如此,回龙与樵夫立下了约定,要助其了断往日因果业报。随后,他道过晚安,由樵夫领至隔壁一间狭小厢房内,见床褥早已铺好,诸人亦皆去睡了,便借着灯笼的微光诵起了佛经,直至夜深。最后,临睡之前,回龙打算看一眼夜景,便推开了小屋的窗子。但见夜色宜人,风恬云朗,皎白的月华在地面上勾勒出点点尖细的叶影;露水犹如珠玉,在庭园中闪着晶光;蟋蟀与铃虫唧啾而鸣,瀑布的水声亦随着夜色渐浓而愈发铮。回龙听着那潺潺的水音,亦不由得口内焦渴起来,想起屋后引水的竹筒,心忖不如自己过去寻些水喝,无需惊扰熟睡的主人家。他轻轻拉开厢房与正屋间的纸门,哪知借着灯笼的幽光,竟看到正屋内横陈着五具无头的人身!刹那间,惊得回龙呆怔在原地,脑中飞快地闪过一念:“强盗杀人?!”然而,旋即他便回过神来—地上根本不见血污,无头的断颈处也没有刀斩的痕迹。“莫非……”回龙心下沉吟,“是中了狐精狸妖的迷惑之计?要么,就是被诓骗而误入了辘轳首的窝巢?《搜神记》中曾有记载,说是如若见到辘轳首的躯体,只需将那躯体抛至他处,头颅就再也无法与之相连。待那头颅回来后,发现身子被人挪动,就会像只球一般暴跳猛击地板三次,而后惊喘不休直至气绝身亡。若此刻眼前所见,果真便是那传说中的辘轳首,想来定然对我怀有加害之意,我且依着书上所说那般去做即可,一切不足为惧。”

回龙抓起屋主的两脚,将那具身子拖至窗边,抛了出去。接着绕至后门处,见门闩得好好的,可想那些头颅定然是从屋顶敞口的烟囱飞到外面去的。他轻轻抽掉门闩,来到院中,小心翼翼潜入菜园对面的树林之内,果然,听到有人声在交谈。回龙趁着树影的遮掩,蹑足向那人声缓缓趋近,恰好来到一处隐蔽的藏身之所,便躲在树干背后悄悄窥探。果不出其所料,只见五颗人头兀自在空中盘旋飞舞,一面你言我语地聊天,一面捉起地面或树木间的小虫,送进口中大嚼。

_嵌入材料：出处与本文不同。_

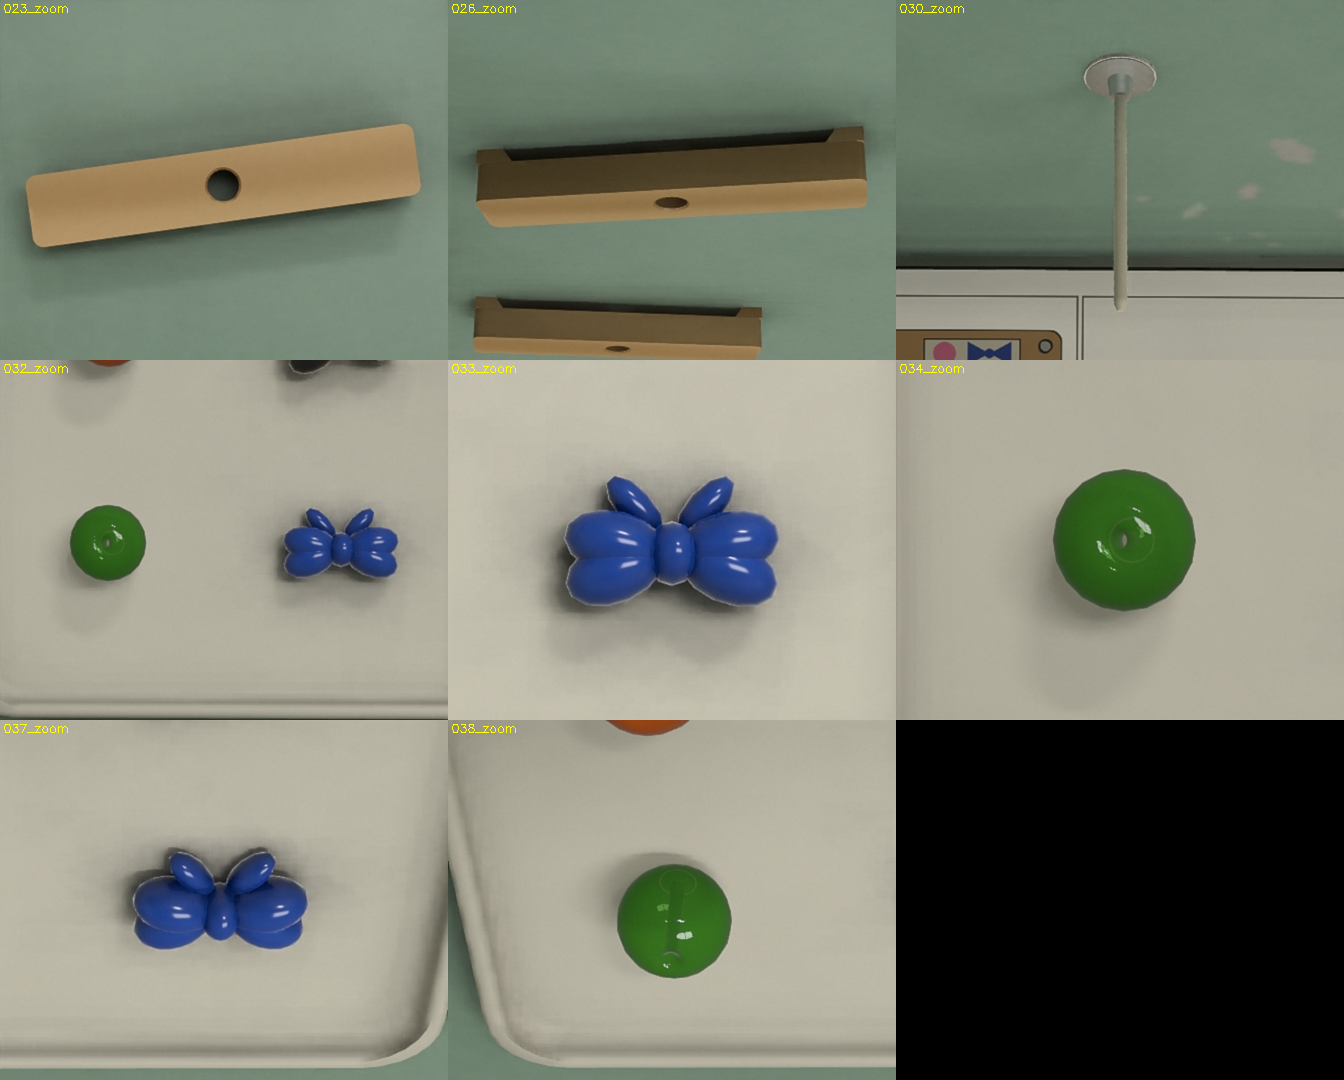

过了片刻,那屋主的头颅停下了咀嚼,说道:“今晚来的那个行脚僧,长得多浑实肥硕啊!要是能把他给吃了,咱们几个的肚子一准早就饱了……都怪我,竟然发糊涂说出那番蠢话,教他为了我解脱罪业去念什么佛经。只要和尚在念佛诵经,咱们就一概近不得身,何况此人又在为我祈祷,那就更是奈何不了他什么了。不过,眼看天就快亮了,这家伙想来已经熟睡,你们谁回屋去探探动静?”